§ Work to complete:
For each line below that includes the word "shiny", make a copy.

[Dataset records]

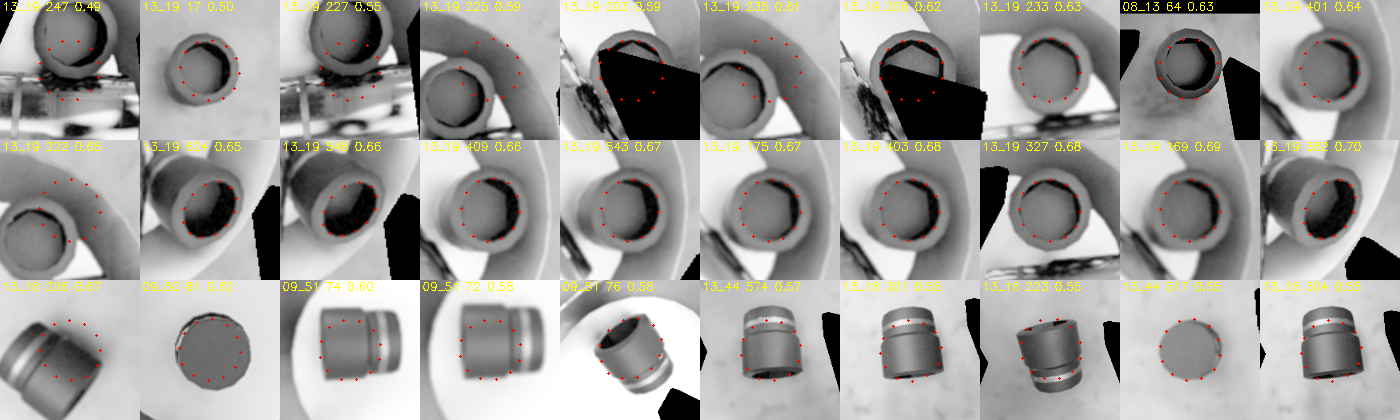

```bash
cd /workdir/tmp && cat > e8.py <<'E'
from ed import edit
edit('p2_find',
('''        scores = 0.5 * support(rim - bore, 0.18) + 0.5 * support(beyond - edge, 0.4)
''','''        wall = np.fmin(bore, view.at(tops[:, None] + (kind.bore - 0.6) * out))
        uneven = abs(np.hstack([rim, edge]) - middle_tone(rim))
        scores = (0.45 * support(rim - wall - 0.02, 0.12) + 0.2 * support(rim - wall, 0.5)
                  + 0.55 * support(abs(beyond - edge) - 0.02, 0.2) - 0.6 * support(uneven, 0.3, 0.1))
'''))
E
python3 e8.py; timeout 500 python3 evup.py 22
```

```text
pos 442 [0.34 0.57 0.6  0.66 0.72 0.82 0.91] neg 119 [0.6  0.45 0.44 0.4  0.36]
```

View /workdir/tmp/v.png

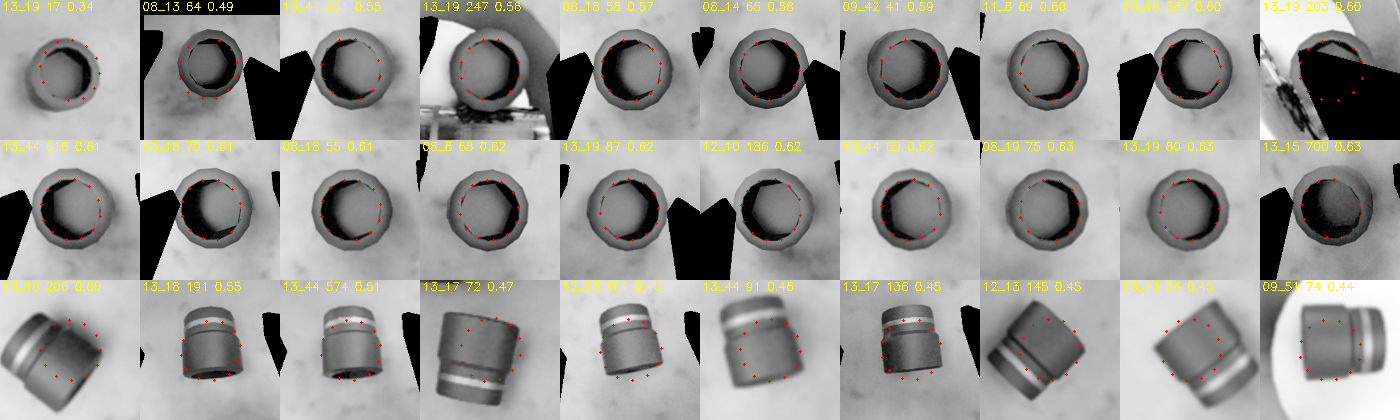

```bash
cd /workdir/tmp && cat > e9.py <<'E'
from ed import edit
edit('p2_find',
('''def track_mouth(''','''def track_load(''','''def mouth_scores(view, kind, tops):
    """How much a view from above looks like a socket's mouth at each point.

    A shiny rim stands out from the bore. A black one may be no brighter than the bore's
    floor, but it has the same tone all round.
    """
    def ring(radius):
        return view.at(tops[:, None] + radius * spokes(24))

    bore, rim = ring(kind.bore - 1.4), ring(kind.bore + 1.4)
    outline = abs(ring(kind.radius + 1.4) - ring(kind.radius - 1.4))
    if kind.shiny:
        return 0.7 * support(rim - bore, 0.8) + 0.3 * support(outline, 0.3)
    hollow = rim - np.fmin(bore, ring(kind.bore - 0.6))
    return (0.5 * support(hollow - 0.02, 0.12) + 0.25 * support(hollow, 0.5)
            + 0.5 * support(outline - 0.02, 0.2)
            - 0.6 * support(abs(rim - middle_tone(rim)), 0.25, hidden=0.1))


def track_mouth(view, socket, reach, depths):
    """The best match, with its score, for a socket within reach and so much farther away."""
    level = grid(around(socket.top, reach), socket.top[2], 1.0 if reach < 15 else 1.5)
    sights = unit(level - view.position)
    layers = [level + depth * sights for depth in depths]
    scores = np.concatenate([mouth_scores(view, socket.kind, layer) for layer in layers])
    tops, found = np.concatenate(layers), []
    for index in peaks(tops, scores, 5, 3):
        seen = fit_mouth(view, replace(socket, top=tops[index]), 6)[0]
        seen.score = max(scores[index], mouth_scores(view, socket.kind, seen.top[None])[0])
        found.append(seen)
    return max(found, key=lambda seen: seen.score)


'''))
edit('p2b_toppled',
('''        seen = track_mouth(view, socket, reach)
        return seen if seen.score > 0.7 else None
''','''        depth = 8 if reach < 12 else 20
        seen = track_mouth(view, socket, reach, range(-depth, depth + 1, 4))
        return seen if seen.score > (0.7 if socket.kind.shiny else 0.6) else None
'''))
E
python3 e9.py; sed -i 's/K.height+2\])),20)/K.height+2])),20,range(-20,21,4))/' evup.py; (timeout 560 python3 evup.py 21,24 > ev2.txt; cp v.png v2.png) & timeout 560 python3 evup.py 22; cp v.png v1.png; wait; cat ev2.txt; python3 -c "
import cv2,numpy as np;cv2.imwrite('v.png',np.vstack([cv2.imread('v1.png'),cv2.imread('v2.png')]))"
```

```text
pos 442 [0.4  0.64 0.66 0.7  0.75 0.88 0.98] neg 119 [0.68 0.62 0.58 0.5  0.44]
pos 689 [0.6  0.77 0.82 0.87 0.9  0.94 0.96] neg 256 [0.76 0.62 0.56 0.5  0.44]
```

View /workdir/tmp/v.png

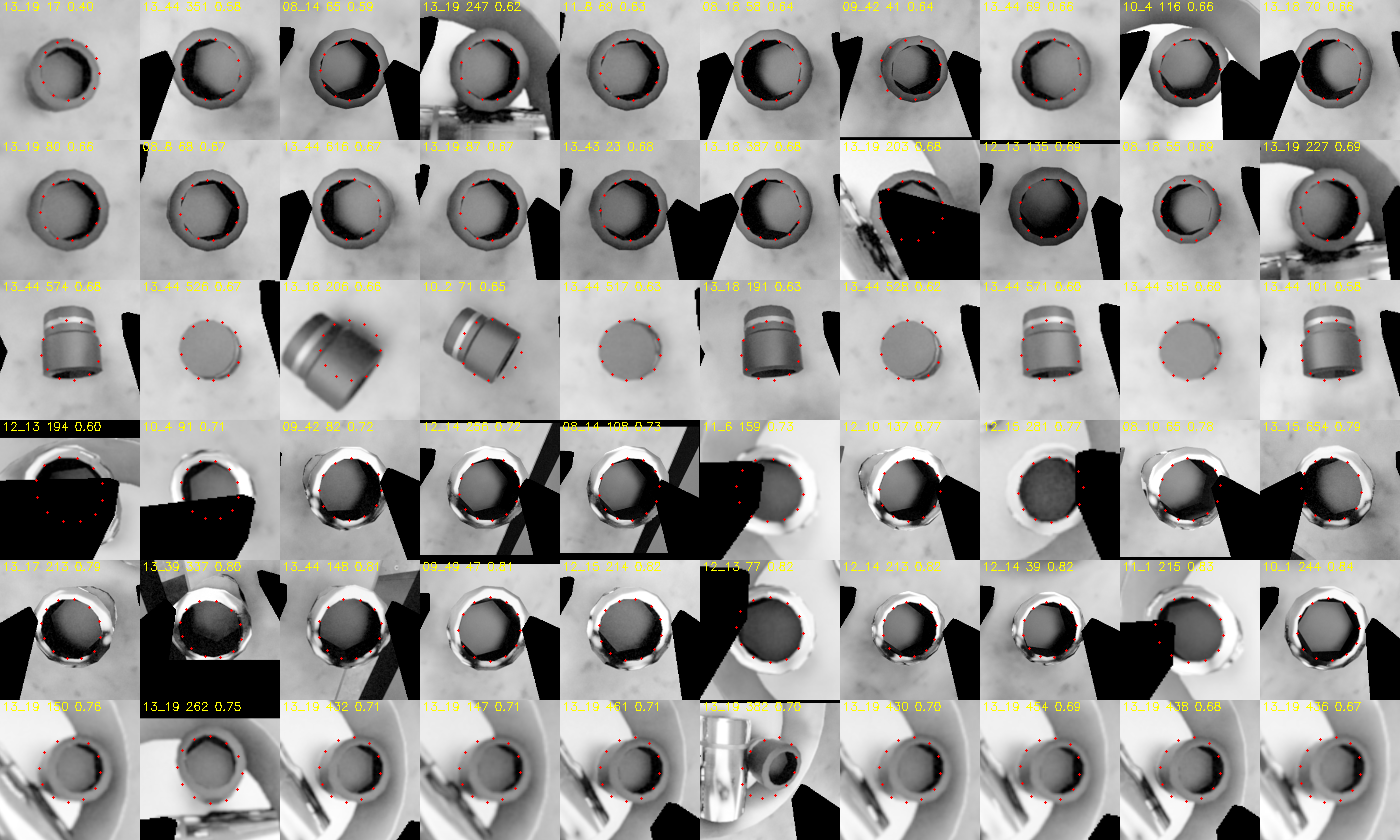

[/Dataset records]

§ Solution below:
    A shiny rim stands out from the bore. A black one may be no brighter than the bore's
    if kind.shiny:
        return seen if seen.score > (0.7 if socket.kind.shiny else 0.6) else None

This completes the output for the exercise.